Le scénario était désormais au point. Les agissements nocturnes, mêlant la terreur politique à des actes de pur banditisme, devinrent systé-matiques. Un certain nombre de jeunes, connus pour leur engagement dans les manifestations ou dans des comités de quartier, furent enlevés, parfois « seulement » battus et torturés, parfois, sommairement exécutés. Mais plus généralement, il y eut des agressions plus ou moins sanglantes, contre n'importe qui se trouvant dehors - agressions manifestement destinées à frapper la population dans son ensemble, à la terroriser, à faire en sorte que plus personne n'ose sortir la nuit, que les gens se cloîtrent chez eux, isolés, séparés, repliés dans leur peur et en conséquence, sans réaction collective.
La participation de certains éléments de l'armée à ces expéditions nocturnes ne faisait aucun doute et il était à peu près évident que le mouvement avait été lancé par des hommes de la caserne Dessaline - directement commandité par le CNG, ou peut-être, à l'initiative « privée » du colonel Jean-Claude Paul, qui semblait avoir ses propres projets politiques, et en tous les cas, sa propre ambition.
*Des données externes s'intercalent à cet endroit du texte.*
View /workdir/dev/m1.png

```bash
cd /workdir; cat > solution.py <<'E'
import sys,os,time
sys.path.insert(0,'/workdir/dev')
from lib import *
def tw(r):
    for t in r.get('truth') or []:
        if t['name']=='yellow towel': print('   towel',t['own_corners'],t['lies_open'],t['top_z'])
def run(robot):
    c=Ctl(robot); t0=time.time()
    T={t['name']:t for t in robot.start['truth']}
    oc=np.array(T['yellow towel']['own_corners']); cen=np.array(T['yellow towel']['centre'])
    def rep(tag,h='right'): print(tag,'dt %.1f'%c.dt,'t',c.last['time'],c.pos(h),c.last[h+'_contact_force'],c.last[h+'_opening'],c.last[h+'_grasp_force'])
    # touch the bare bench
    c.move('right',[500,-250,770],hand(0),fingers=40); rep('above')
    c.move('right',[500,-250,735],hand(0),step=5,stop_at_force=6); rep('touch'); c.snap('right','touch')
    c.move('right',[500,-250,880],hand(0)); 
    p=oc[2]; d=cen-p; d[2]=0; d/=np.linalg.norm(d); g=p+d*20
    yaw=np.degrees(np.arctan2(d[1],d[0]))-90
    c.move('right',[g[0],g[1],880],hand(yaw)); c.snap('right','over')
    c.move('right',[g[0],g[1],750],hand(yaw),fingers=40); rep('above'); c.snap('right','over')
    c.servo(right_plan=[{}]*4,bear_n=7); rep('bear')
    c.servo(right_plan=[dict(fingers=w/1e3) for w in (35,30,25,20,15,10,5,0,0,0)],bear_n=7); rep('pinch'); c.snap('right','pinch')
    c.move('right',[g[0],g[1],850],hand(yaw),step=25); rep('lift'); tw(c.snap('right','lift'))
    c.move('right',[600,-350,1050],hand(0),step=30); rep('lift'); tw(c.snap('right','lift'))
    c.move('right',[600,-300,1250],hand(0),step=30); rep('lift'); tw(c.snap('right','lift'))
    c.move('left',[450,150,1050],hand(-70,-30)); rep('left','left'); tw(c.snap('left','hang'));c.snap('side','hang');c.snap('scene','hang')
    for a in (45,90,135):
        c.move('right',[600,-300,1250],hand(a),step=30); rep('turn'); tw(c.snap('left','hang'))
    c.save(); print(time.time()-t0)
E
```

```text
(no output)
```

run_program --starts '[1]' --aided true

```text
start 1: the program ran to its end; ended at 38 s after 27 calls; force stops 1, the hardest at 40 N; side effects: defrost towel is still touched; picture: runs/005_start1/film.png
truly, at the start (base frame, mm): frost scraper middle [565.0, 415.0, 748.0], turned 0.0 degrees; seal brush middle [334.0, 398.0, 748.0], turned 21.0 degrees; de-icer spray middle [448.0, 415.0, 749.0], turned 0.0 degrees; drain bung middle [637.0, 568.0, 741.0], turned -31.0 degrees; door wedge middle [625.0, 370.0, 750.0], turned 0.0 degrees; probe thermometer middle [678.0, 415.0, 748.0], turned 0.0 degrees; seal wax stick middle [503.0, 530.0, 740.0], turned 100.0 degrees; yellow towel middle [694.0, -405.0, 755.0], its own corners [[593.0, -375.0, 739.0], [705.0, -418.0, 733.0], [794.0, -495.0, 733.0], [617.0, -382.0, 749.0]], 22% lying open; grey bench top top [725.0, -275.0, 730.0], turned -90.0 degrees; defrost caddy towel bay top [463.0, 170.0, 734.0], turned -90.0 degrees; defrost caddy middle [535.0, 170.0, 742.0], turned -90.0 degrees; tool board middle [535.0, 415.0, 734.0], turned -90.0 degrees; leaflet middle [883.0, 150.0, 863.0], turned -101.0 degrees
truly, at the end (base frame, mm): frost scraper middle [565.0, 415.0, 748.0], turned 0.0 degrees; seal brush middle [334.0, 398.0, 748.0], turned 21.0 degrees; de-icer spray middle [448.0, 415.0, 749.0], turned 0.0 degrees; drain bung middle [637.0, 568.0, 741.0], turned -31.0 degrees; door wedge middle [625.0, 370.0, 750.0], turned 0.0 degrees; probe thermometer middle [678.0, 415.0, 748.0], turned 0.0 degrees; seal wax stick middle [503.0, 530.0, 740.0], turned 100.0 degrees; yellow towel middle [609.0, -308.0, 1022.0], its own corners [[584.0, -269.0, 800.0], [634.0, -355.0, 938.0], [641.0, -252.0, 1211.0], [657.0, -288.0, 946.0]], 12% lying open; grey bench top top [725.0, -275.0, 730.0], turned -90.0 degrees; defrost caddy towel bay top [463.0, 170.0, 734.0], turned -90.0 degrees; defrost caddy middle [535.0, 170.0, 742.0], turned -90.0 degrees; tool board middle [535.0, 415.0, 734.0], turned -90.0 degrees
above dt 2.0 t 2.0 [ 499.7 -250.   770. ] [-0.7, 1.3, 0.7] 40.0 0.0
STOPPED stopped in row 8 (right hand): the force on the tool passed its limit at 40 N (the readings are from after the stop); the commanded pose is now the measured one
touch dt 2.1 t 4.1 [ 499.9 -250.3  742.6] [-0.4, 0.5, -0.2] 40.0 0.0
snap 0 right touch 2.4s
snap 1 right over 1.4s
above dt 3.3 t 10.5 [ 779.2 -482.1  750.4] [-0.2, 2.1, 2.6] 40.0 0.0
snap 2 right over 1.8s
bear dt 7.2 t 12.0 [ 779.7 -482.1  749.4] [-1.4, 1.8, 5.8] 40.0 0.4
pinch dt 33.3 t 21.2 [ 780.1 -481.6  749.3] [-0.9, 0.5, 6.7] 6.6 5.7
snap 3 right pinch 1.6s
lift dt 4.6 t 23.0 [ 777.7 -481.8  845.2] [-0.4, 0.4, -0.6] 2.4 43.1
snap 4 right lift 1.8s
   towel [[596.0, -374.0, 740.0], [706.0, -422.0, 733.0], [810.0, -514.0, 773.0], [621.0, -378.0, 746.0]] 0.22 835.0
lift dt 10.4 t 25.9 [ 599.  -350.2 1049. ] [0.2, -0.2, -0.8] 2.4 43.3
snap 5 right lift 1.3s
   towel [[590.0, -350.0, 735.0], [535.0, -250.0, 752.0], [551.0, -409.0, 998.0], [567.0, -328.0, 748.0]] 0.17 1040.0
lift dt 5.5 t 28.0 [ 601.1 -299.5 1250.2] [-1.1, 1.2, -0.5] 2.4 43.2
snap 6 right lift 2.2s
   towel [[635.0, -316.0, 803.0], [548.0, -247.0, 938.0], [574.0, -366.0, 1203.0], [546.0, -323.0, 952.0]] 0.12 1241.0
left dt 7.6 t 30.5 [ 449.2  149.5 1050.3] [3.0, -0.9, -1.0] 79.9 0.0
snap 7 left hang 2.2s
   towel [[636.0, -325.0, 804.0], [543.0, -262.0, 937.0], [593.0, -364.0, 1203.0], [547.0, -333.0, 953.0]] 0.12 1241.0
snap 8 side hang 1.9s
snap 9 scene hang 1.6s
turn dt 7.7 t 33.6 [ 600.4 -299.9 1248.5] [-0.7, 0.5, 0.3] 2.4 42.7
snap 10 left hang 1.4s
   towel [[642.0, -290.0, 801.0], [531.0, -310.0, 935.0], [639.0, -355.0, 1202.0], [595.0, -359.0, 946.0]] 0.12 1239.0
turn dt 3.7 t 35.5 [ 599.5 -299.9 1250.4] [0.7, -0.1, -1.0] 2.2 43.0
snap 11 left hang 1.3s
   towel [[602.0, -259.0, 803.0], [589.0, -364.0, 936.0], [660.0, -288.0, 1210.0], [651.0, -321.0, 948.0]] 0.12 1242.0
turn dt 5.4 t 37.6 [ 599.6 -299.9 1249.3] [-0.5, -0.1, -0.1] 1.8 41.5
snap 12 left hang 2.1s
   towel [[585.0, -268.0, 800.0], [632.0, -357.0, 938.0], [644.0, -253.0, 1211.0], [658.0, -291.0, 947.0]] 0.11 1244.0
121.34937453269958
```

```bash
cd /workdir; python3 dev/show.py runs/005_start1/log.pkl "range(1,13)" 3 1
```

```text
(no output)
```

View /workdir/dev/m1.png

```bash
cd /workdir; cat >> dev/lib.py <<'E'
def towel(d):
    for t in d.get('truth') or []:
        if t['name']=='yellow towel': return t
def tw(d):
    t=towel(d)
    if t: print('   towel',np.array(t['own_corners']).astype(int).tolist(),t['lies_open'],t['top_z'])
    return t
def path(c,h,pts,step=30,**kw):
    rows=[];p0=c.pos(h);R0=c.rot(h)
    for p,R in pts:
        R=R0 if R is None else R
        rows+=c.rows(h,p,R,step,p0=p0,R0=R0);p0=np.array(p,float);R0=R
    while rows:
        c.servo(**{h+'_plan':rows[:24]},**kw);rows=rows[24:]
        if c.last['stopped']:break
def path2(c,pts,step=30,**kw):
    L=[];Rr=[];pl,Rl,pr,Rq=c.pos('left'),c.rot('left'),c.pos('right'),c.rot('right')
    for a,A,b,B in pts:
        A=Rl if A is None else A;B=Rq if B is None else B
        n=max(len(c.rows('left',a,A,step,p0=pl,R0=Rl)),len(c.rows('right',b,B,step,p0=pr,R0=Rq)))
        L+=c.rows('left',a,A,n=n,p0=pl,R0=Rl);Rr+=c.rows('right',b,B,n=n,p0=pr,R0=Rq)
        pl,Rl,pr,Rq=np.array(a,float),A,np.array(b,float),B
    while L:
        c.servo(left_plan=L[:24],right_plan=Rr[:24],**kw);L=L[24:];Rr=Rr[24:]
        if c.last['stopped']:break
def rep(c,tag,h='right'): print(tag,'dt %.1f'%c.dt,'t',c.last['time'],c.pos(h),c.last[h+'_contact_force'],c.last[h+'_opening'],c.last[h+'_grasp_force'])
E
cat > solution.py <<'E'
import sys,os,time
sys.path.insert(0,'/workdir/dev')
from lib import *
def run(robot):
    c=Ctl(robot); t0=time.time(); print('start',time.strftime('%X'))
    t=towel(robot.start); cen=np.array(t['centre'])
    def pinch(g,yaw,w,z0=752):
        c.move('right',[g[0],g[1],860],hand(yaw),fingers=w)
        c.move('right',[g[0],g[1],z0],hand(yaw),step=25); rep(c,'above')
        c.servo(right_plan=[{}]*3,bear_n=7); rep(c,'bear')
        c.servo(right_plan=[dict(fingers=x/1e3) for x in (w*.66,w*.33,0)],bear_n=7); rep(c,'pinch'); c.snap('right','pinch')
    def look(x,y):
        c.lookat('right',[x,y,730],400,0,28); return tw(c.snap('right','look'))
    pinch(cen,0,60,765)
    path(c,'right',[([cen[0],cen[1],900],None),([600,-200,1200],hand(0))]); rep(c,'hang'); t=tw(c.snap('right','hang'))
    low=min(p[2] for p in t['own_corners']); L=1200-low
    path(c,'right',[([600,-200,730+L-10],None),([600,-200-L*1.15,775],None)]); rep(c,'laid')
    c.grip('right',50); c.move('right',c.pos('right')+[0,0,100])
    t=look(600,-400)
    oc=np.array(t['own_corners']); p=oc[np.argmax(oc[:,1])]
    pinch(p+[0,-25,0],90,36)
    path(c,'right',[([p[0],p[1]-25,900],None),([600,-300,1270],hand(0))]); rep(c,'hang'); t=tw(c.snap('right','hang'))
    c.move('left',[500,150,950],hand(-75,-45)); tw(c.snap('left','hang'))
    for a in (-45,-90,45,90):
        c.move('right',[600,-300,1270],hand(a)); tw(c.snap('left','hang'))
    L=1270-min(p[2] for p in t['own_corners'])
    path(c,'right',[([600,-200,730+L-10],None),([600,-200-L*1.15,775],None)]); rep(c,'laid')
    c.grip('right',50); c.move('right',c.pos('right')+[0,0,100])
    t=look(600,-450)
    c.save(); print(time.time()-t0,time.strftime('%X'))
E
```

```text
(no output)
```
Mais à en juger par l'extension de ce mouvement, y compris dans un grand nombre de villes de province, les militaires étaient relayés à la fois par une sorte d'extrême-droite civile, composée d'ex-macoutes ou pas, et sans doute par des lumpen-prolétaires armés et protégés par la police, voyous que l'on ait autorisé à joindre l'utile à l'agréable en quelque sorte, c'est-à-dire la répression au brigandage pur et simple. Mais il faut se souvenir que c'est sur cette base-là que s'était développé, sous le premier des Duvalier, le « macoutisme », cette sorte de « fascisme » de pays pauvre.
Les agissements de ces hommes revêtirent des formes plus ouvertes dans différents endroits de la province. Dans plusieurs « sections rurales » et petites villes, les « déchoukages » reprirent, mais cette fois, non pas contre des macoutes ou des notables mis en place sous Duvalier, mais contre des gens réputés « communistes » - et il ne fallait pas grand'chose pour mériter cette réputation. Dans la petite ville de Léôgane, un candidat à la prési-dence, aux opinions fort modérées et tout à fait de droite, venu tenir un meeting électoral, se fit ainsi découper à coups de machettes par une bande d'hommes criant « à bas le communisme ».
La campagne electorale
Cet assassinat de Léôgane souligne le caractère dérisoire de la campagne électorale qui est censée se dérouler en ce moment en Haïti pour préparer l'élection, le 29 novembre, d'un président de la République qui, d'après la nouvelle Constitution, devrait prendre la place du CNG à partir du mois de février prochain.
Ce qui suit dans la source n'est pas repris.